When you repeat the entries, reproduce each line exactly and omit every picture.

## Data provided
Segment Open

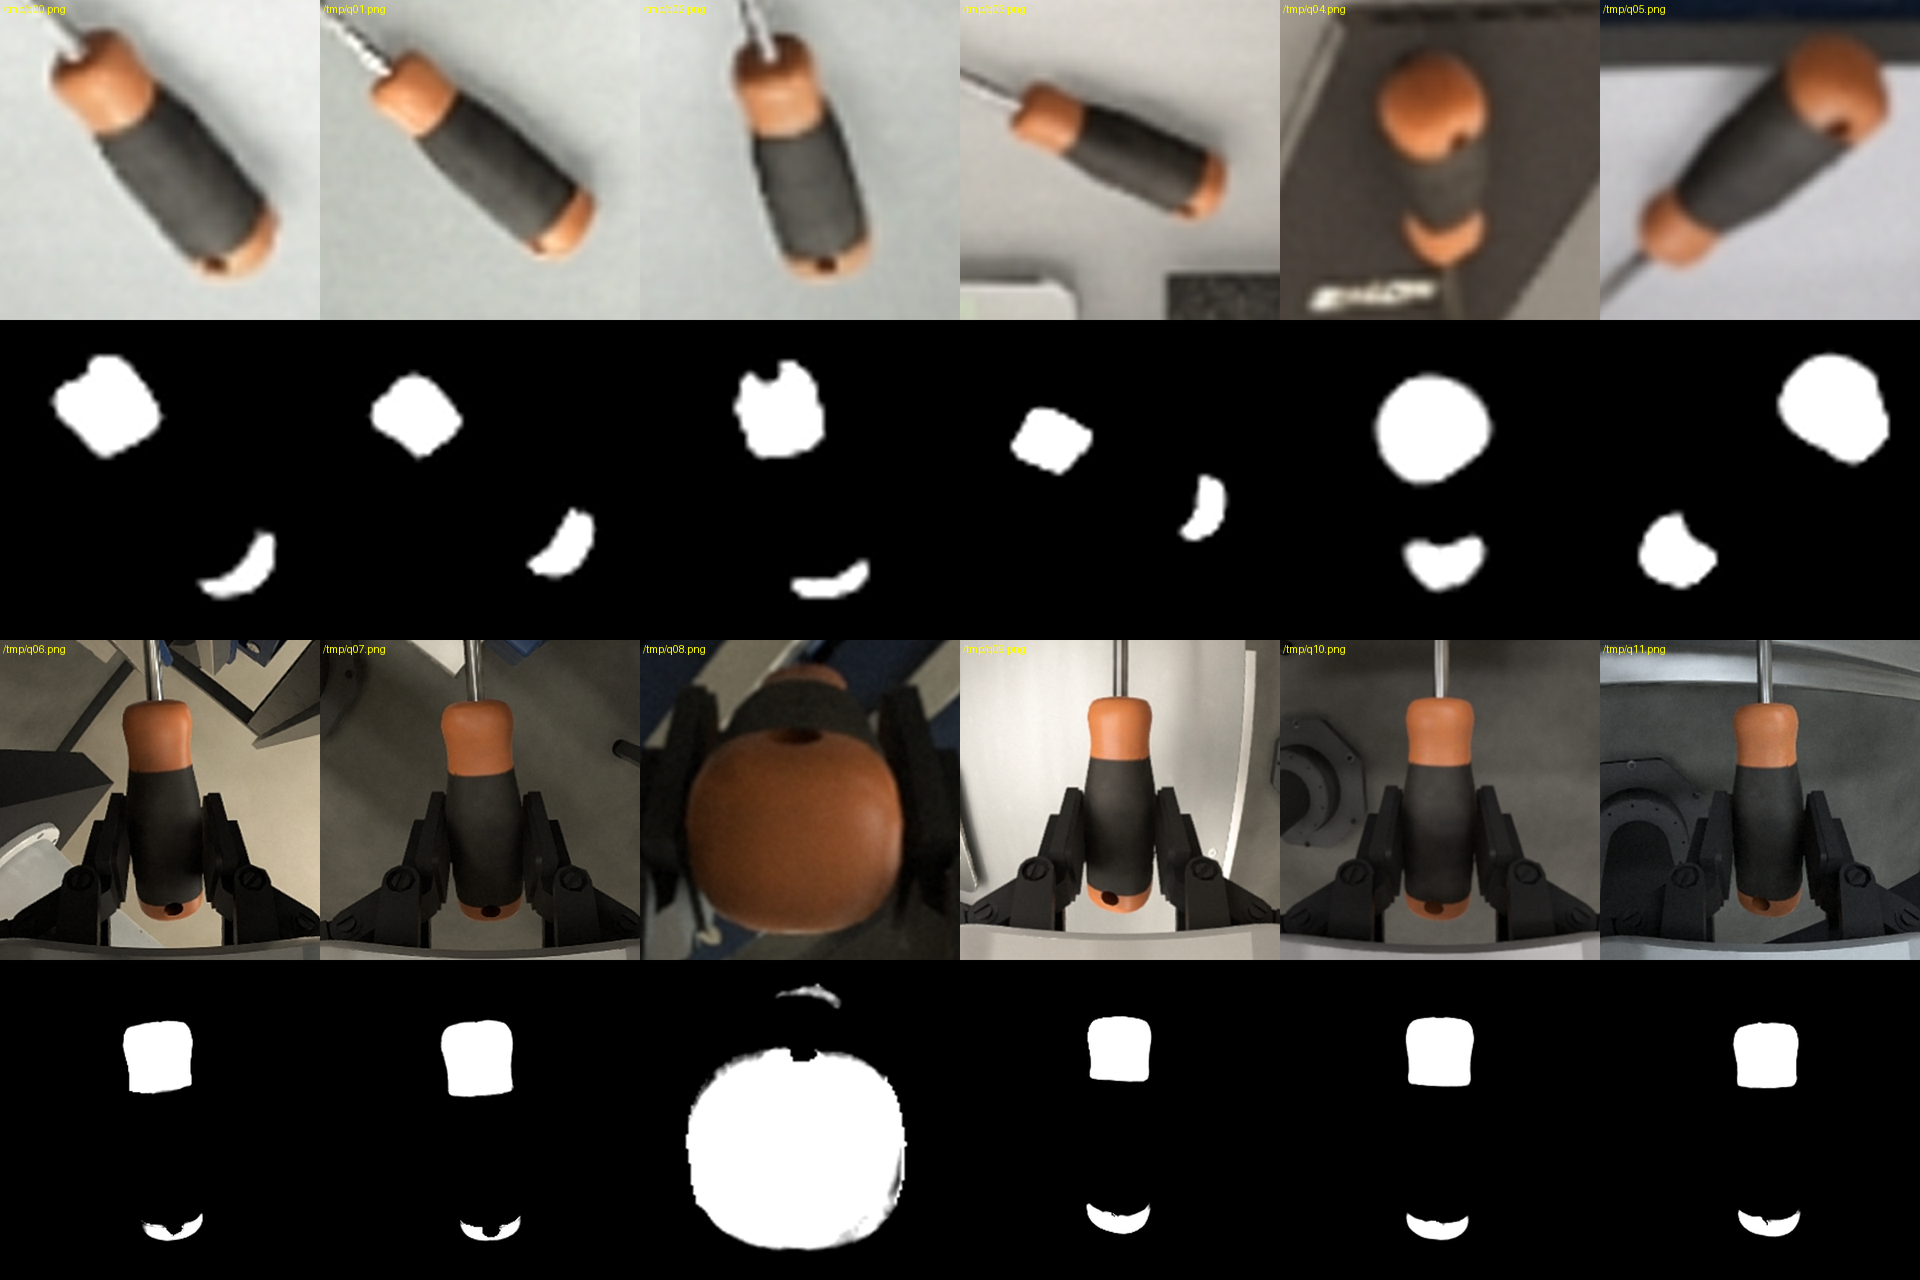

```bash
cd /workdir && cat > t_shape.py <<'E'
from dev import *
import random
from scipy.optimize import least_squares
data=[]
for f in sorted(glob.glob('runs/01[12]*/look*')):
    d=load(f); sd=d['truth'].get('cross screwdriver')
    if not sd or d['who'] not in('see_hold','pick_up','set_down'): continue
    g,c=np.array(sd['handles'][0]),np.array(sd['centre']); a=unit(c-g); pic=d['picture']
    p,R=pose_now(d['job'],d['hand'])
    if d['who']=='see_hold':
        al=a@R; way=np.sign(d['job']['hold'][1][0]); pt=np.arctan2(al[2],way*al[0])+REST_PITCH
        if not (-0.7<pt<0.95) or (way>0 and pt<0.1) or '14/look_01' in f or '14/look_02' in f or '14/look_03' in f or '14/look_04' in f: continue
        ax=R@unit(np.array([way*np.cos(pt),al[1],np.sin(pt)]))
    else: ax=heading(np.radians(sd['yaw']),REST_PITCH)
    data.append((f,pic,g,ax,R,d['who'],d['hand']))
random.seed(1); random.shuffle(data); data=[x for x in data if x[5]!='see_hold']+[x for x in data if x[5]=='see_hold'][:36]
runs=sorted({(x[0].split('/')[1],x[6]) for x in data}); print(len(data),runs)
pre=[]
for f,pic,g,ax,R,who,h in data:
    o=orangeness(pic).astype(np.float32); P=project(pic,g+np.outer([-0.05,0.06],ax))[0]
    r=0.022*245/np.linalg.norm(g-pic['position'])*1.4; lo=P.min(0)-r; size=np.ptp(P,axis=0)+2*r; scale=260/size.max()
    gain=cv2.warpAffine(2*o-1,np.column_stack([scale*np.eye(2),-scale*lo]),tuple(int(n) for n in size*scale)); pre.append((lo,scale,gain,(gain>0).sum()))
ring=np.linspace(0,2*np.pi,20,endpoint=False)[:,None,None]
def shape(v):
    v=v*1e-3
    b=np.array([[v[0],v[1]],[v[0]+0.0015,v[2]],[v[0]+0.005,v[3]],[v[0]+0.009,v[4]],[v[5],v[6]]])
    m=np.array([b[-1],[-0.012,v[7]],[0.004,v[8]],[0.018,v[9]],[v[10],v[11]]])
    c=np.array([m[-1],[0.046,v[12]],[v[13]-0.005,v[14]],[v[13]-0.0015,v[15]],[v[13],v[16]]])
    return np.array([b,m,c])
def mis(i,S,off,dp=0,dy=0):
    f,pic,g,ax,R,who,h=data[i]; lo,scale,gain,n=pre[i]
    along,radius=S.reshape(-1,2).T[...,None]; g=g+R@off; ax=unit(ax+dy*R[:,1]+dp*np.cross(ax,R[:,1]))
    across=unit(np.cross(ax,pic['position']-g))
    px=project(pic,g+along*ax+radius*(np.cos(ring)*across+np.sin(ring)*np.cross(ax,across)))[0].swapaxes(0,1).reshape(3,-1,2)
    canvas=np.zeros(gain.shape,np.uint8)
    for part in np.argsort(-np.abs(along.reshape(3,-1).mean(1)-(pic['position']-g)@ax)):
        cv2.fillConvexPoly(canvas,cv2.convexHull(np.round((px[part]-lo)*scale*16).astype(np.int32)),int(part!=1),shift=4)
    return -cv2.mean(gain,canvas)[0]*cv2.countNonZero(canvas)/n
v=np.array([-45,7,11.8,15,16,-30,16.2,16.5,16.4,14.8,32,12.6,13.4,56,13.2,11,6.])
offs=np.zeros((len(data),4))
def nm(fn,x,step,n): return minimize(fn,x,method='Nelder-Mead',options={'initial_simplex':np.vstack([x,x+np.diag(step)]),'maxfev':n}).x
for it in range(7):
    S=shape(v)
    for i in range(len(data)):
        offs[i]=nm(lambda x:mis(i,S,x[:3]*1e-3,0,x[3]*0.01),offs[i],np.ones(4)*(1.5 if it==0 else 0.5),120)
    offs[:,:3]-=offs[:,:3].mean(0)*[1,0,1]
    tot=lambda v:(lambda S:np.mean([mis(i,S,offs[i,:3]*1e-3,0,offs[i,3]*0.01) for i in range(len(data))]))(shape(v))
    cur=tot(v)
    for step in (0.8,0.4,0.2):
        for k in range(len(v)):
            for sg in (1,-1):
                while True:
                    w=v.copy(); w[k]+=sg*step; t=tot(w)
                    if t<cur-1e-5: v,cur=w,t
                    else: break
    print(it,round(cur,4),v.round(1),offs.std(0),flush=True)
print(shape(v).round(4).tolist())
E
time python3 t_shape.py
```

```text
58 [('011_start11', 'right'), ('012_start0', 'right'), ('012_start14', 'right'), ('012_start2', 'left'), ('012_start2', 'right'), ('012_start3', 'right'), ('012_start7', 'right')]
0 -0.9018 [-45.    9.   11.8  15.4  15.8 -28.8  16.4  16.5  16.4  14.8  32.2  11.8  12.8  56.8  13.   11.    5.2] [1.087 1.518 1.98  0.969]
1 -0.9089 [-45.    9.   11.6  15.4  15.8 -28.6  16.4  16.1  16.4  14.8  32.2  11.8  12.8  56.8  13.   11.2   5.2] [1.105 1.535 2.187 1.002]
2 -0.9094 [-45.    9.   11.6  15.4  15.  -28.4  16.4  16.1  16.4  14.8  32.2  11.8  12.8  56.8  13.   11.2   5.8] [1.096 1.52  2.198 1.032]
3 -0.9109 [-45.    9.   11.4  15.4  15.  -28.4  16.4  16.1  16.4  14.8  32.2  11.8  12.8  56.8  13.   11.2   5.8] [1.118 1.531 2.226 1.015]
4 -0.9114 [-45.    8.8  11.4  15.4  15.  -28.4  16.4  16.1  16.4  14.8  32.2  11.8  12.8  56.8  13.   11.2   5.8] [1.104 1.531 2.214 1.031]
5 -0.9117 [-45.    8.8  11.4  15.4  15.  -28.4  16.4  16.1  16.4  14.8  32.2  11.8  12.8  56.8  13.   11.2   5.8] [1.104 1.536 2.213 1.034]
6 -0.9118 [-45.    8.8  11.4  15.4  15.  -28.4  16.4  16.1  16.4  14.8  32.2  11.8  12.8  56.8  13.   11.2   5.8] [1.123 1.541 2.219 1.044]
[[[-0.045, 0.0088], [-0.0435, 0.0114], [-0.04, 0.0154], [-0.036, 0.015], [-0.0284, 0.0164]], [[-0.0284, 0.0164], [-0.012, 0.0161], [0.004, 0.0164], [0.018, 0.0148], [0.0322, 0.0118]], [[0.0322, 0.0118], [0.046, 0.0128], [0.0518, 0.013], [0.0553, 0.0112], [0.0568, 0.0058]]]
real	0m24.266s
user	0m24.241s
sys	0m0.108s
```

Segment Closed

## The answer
```bash
cd /workdir && cat > t_shape.py <<'E'
from dev import *
import random
from scipy.optimize import least_squares
data=[]
for f in sorted(glob.glob('runs/01[12]*/look*')):
    d=load(f); sd=d['truth'].get('cross screwdriver')
    if not sd or d['who'] not in('see_hold','pick_up','set_down'): continue
    g,c=np.array(sd['handles'][0]),np.array(sd['centre']); a=unit(c-g); pic=d['picture']
    p,R=pose_now(d['job'],d['hand'])
    if d['who']=='see_hold':
        al=a@R; way=np.sign(d['job']['hold'][1][0]); pt=np.arctan2(al[2],way*al[0])+REST_PITCH
        if not (-0.7<pt<0.95) or (way>0 and pt<0.1) or '14/look_01' in f or '14/look_02' in f or '14/look_03' in f or '14/look_04' in f: continue
        ax=R@unit(np.array([way*np.cos(pt),al[1],np.sin(pt)]))
    else: ax=heading(np.radians(sd['yaw']),REST_PITCH)
    data.append((f,pic,g,ax,R,d['who'],d['hand']))
random.seed(1); random.shuffle(data); data=[x for x in data if x[5]!='see_hold']+[x for x in data if x[5]=='see_hold'][:36]
runs=sorted({(x[0].split('/')[1],x[6]) for x in data}); print(len(data),runs)
pre=[]
for f,pic,g,ax,R,who,h in data:
    o=orangeness(pic).astype(np.float32); P=project(pic,g+np.outer([-0.05,0.06],ax))[0]
    r=0.022*245/np.linalg.norm(g-pic['position'])*1.4; lo=P.min(0)-r; size=np.ptp(P,axis=0)+2*r; scale=260/size.max()
    gain=cv2.warpAffine(2*o-1,np.column_stack([scale*np.eye(2),-scale*lo]),tuple(int(n) for n in size*scale)); pre.append((lo,scale,gain,(gain>0).sum()))
ring=np.linspace(0,2*np.pi,20,endpoint=False)[:,None,None]
def shape(v):
    v=v*1e-3
    b=np.array([[v[0],v[1]],[v[0]+0.0015,v[2]],[v[0]+0.005,v[3]],[v[0]+0.009,v[4]],[v[5],v[6]]])
    m=np.array([b[-1],[-0.012,v[7]],[0.004,v[8]],[0.018,v[9]],[v[10],v[11]]])
    c=np.array([m[-1],[0.046,v[12]],[v[13]-0.005,v[14]],[v[13]-0.0015,v[15]],[v[13],v[16]]])
    return np.array([b,m,c])
def mis(i,S,off,dp=0,dy=0):
    f,pic,g,ax,R,who,h=data[i]; lo,scale,gain,n=pre[i]
    along,radius=S.reshape(-1,2).T[...,None]; g=g+R@off; ax=unit(ax+dy*R[:,1]+dp*np.cross(ax,R[:,1]))
    across=unit(np.cross(ax,pic['position']-g))
    px=project(pic,g+along*ax+radius*(np.cos(ring)*across+np.sin(ring)*np.cross(ax,across)))[0].swapaxes(0,1).reshape(3,-1,2)
    canvas=np.zeros(gain.shape,np.uint8)
    for part in np.argsort(-np.abs(along.reshape(3,-1).mean(1)-(pic['position']-g)@ax)):
        cv2.fillConvexPoly(canvas,cv2.convexHull(np.round((px[part]-lo)*scale*16).astype(np.int32)),int(part!=1),shift=4)
    return -cv2.mean(gain,canvas)[0]*cv2.countNonZero(canvas)/n
v=np.array([-45,7,11.8,15,16,-30,16.2,16.5,16.4,14.8,32,12.6,13.4,56,13.2,11,6.])
offs=np.zeros((len(data),4))
def nm(fn,x,step,n): return minimize(fn,x,method='Nelder-Mead',options={'initial_simplex':np.vstack([x,x+np.diag(step)]),'maxfev':n}).x
for it in range(7):
    S=shape(v)
    for i in range(len(data)):
        offs[i]=nm(lambda x:mis(i,S,x[:3]*1e-3,0,x[3]*0.01),offs[i],np.ones(4)*(1.5 if it==0 else 0.5),120)
    offs[:,:3]-=offs[:,:3].mean(0)*[1,0,1]
    tot=lambda v:(lambda S:np.mean([mis(i,S,offs[i,:3]*1e-3,0,offs[i,3]*0.01) for i in range(len(data))]))(shape(v))
    cur=tot(v)
    for step in (0.8,0.4,0.2):
        for k in range(len(v)):
            for sg in (1,-1):
                while True:
                    w=v.copy(); w[k]+=sg*step; t=tot(w)
                    if t<cur-1e-5: v,cur=w,t
                    else: break
    print(it,round(cur,4),v.round(1),offs.std(0),flush=True)
print(shape(v).round(4).tolist())
E
time python3 t_shape.py
```

```text
58 [('011_start11', 'right'), ('012_start0', 'right'), ('012_start14', 'right'), ('012_start2', 'left'), ('012_start2', 'right'), ('012_start3', 'right'), ('012_start7', 'right')]
0 -0.9018 [-45.    9.   11.8  15.4  15.8 -28.8  16.4  16.5  16.4  14.8  32.2  11.8  12.8  56.8  13.   11.    5.2] [1.087 1.518 1.98  0.969]
1 -0.9089 [-45.    9.   11.6  15.4  15.8 -28.6  16.4  16.1  16.4  14.8  32.2  11.8  12.8  56.8  13.   11.2   5.2] [1.105 1.535 2.187 1.002]
2 -0.9094 [-45.    9.   11.6  15.4  15.  -28.4  16.4  16.1  16.4  14.8  32.2  11.8  12.8  56.8  13.   11.2   5.8] [1.096 1.52  2.198 1.032]
3 -0.9109 [-45.    9.   11.4  15.4  15.  -28.4  16.4  16.1  16.4  14.8  32.2  11.8  12.8  56.8  13.   11.2   5.8] [1.118 1.531 2.226 1.015]
4 -0.9114 [-45.    8.8  11.4  15.4  15.  -28.4  16.4  16.1  16.4  14.8  32.2  11.8  12.8  56.8  13.   11.2   5.8] [1.104 1.531 2.214 1.031]
5 -0.9117 [-45.    8.8  11.4  15.4  15.  -28.4  16.4  16.1  16.4  14.8  32.2  11.8  12.8  56.8  13.   11.2   5.8] [1.104 1.536 2.213 1.034]
6 -0.9118 [-45.    8.8  11.4  15.4  15.  -28.4  16.4  16.1  16.4  14.8  32.2  11.8  12.8  56.8  13.   11.2   5.8] [1.123 1.541 2.219 1.044]
[[[-0.045, 0.0088], [-0.0435, 0.0114], [-0.04, 0.0154], [-0.036, 0.015], [-0.0284, 0.0164]], [[-0.0284, 0.0164], [-0.012, 0.0161], [0.004, 0.0164], [0.018, 0.0148], [0.0322, 0.0118]], [[0.0322, 0.0118], [0.046, 0.0128], [0.0518, 0.013], [0.0553, 0.0112], [0.0568, 0.0058]]]
real	0m24.266s
user	0m24.241s
sys	0m0.108s
```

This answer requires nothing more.